The Cat Who Caught a Killer
Conrad is a cat, and he's also a detective. You're either in or you're out from that summary, as that's basically the plot of The Cat Who Caught a Killer, where Conrad helps newly widowed Lulu Lewis solve the suspicious death of her mother-in-law.
A Murder of Crows
Nell Ward didn't intend to solve crimes. But when she overhears a murder, and becomes the main suspect, she sets out to clear her name—using her training as an ecologist. (A classic cozy mystery set-up is the reluctant detective.)
The Appeal: A Novel
This creative murder mystery takes the form of a series of letters, emails, messages that lawyers are combing through to figure out who killed a member of a local theater group.
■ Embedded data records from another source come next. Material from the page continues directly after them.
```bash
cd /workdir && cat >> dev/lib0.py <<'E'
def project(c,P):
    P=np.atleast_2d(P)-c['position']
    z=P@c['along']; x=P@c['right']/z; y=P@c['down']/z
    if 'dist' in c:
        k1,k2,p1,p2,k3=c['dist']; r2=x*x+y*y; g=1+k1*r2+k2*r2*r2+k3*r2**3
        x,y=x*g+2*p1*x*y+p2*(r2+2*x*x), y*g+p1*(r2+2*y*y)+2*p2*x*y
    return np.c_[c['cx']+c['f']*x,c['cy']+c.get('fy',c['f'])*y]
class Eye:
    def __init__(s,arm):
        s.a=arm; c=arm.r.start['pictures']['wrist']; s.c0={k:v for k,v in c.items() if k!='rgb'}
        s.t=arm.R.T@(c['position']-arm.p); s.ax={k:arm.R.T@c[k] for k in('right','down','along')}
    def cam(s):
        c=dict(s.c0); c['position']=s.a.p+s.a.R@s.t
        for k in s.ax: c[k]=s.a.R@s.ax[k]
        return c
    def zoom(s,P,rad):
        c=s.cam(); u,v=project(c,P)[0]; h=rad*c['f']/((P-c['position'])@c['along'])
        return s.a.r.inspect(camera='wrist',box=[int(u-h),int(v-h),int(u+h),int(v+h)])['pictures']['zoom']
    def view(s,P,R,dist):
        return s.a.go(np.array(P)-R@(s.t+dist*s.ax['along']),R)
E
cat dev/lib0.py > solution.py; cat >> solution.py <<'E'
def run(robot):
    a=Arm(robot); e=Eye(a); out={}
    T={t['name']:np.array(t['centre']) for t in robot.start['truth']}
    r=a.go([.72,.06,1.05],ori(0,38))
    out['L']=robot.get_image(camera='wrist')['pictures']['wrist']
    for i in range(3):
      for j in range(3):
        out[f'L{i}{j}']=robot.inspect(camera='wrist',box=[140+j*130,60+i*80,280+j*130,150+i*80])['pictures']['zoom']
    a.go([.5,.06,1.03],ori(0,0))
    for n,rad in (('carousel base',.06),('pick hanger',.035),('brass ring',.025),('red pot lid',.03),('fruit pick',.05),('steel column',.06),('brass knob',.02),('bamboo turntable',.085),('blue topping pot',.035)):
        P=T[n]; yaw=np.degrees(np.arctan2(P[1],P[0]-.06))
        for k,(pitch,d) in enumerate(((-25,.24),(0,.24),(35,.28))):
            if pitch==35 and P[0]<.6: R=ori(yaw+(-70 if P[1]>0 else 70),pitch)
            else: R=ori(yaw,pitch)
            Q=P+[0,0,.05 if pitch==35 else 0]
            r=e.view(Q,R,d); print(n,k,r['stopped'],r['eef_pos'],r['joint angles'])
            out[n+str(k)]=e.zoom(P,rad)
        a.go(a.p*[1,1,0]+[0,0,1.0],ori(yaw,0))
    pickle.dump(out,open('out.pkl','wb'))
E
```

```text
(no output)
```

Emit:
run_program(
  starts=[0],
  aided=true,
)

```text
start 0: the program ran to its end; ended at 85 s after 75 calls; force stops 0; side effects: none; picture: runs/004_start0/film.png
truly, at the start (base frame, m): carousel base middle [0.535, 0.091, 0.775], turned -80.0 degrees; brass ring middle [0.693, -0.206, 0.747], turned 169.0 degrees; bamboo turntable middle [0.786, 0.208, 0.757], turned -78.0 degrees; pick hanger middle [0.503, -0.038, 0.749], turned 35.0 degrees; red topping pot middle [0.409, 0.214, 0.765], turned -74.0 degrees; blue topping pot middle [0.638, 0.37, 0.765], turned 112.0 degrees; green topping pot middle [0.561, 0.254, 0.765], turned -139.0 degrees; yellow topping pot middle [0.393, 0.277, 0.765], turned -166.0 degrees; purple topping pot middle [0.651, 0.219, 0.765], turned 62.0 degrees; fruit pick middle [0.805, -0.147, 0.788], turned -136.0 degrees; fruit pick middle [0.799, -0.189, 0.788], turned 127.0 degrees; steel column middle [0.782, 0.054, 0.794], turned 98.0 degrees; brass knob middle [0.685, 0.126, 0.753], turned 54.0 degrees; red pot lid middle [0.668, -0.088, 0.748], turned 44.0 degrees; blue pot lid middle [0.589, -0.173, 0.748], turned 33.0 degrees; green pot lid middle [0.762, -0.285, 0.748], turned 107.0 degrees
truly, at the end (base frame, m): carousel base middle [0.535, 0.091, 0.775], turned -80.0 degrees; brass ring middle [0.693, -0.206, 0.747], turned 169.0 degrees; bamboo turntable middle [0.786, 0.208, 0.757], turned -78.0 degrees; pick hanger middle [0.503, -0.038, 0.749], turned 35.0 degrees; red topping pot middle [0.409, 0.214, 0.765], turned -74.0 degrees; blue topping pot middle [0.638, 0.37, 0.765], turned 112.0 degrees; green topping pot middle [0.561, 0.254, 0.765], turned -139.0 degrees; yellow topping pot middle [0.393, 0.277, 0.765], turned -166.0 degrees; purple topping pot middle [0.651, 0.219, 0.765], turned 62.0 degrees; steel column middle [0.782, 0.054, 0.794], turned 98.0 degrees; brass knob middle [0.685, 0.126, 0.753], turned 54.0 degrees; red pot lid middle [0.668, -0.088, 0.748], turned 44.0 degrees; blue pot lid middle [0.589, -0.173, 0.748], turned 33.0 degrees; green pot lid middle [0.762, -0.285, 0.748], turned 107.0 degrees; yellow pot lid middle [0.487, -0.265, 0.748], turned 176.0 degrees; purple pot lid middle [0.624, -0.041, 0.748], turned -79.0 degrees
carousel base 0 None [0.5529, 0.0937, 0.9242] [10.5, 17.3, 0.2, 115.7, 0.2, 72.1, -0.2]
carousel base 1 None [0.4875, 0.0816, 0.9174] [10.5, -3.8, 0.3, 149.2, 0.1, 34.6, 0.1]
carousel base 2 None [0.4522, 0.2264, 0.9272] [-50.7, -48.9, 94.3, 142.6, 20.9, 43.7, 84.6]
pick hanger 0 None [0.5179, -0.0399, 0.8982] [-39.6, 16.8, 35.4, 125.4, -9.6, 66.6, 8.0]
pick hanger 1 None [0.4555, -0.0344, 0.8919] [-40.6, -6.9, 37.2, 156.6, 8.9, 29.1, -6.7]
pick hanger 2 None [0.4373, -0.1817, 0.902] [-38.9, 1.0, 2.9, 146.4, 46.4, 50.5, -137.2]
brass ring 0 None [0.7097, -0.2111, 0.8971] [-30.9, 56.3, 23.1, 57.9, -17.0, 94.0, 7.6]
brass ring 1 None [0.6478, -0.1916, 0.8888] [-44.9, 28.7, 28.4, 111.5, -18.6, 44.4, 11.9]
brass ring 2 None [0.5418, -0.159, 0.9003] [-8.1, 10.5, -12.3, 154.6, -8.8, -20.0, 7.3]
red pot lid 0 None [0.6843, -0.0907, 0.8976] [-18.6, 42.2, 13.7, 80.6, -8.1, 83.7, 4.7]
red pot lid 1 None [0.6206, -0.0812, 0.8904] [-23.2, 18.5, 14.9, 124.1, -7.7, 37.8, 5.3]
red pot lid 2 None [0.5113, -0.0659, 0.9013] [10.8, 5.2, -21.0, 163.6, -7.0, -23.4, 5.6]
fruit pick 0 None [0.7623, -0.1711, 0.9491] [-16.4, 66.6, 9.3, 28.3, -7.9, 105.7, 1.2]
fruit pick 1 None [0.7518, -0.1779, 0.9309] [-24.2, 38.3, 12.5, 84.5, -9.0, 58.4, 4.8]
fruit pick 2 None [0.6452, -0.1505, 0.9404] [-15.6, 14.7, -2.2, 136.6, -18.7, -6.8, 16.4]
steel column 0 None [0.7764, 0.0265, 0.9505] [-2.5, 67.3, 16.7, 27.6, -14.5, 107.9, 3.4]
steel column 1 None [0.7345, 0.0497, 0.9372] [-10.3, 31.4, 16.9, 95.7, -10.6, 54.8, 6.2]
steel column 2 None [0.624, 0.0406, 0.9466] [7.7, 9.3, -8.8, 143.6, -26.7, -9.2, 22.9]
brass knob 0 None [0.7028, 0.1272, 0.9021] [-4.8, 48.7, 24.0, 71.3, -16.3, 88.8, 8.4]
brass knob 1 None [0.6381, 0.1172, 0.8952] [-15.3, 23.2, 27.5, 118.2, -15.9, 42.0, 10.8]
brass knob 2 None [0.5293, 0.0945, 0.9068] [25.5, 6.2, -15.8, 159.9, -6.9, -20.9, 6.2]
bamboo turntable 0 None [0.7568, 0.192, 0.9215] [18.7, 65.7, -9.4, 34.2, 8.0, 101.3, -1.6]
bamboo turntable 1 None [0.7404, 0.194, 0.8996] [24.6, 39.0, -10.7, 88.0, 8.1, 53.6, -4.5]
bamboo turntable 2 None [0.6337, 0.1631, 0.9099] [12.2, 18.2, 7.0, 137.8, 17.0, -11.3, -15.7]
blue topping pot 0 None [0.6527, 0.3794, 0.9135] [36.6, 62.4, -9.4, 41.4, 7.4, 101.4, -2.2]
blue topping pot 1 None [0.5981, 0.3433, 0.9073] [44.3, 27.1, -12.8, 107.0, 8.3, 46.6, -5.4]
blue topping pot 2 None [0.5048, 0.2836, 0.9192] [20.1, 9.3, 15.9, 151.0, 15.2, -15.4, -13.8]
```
As the publisher writes, "the evidence is all there, between the lines, waiting to be uncovered"—but can you, the reader, figure it out?
The Mystery Guest
Nita Prose's The Maid was a bestseller, featuring Molly Gray, a hotel maid, who ends up a lead suspect in the murder of a wealthy hotel guest. Molly returns in The Mystery Guest, when a famous mystery author dies in the hotel's tearoom. He has links to Molly's past, and Molly must solve the mystery before anyone else can figure out her secrets.
Murder in an Irish Village
Carlene O'Connor's entire Murder in an Irish Village series is cozy and delightful, so it's best to begin with the first one, where 22-year-old Siobhán O'Sullivan runs her family's bistro with her five siblings. When they open one morning and find a man dead at a table, it's up to Siobhán and her siblings to find the murderer and clear the O'Sullivan name.
Midnight at Malabar House
It's New Year's Eve in Bombay in 1949, and Inspector Persis Wadia, India's first (and only) female police detective, is on the midnight shift. When the murder of English diplomat Sir James Herriot occurs, Persis takes the sensational case, and must prove herself.